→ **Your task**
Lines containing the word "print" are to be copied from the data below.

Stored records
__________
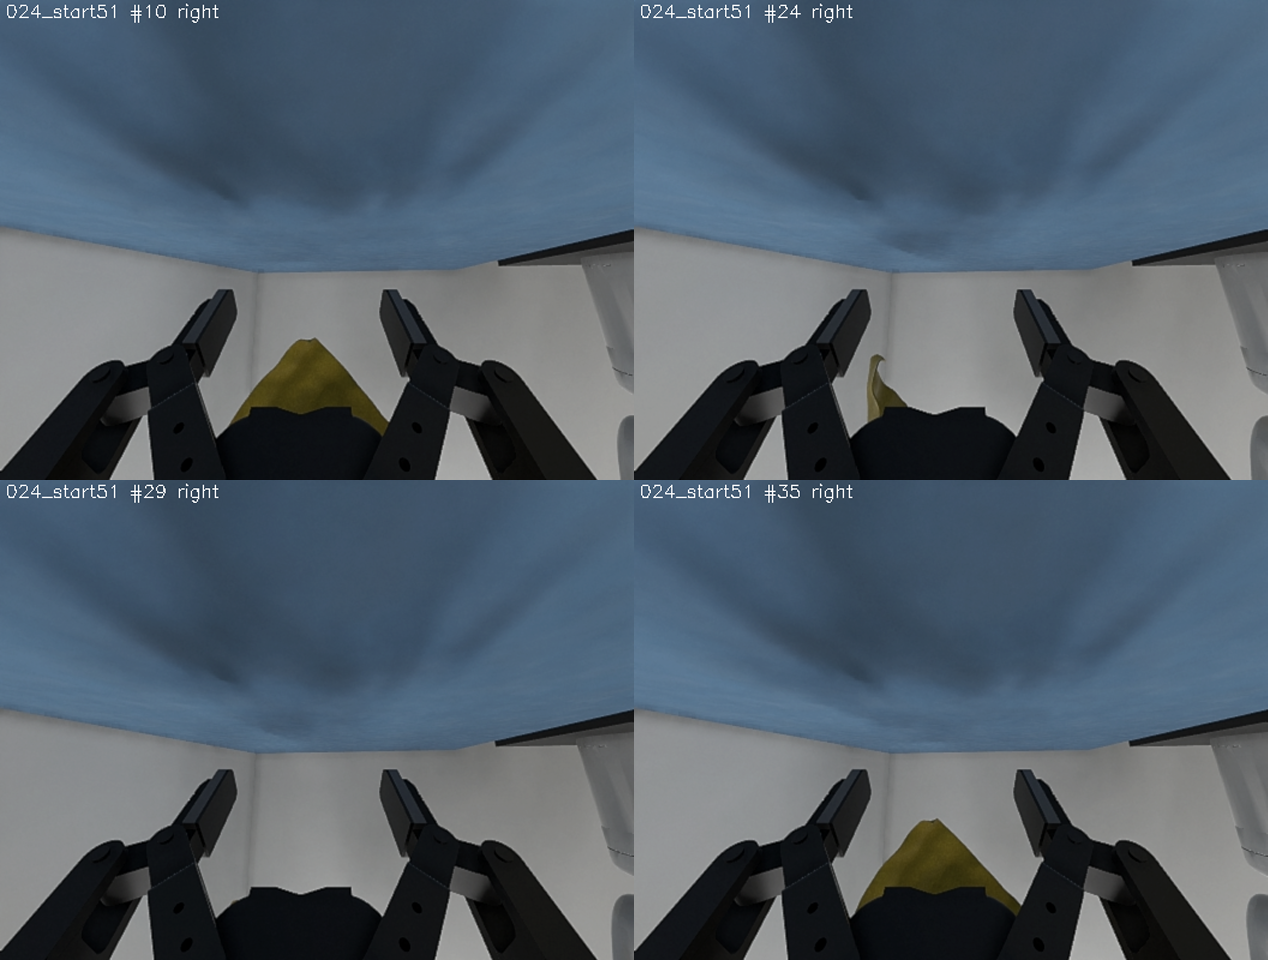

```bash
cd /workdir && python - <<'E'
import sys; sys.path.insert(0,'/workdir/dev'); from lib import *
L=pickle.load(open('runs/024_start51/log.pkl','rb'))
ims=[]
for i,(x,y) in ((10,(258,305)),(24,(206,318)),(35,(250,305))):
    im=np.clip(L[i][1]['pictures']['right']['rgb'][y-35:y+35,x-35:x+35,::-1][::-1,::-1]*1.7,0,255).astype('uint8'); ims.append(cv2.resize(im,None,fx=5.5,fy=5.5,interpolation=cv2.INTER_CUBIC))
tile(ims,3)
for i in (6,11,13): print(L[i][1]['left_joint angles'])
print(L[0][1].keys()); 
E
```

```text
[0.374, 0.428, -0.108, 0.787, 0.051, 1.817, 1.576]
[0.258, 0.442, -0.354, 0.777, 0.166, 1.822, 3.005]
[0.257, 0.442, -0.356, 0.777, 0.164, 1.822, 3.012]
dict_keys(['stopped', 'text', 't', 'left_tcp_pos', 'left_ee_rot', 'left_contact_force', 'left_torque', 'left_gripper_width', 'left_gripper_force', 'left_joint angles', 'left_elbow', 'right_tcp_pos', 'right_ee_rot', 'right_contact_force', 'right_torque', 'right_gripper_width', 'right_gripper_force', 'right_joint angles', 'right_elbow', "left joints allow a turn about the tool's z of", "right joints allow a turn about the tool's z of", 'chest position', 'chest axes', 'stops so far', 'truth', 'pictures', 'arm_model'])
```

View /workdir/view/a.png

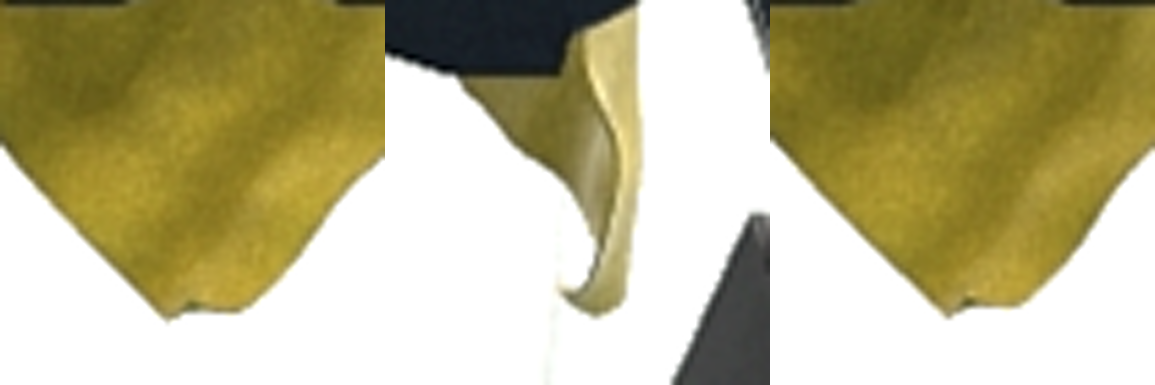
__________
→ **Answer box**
for i in (6,11,13): print(L[i][1]['left_joint angles'])
print(L[0][1].keys()); 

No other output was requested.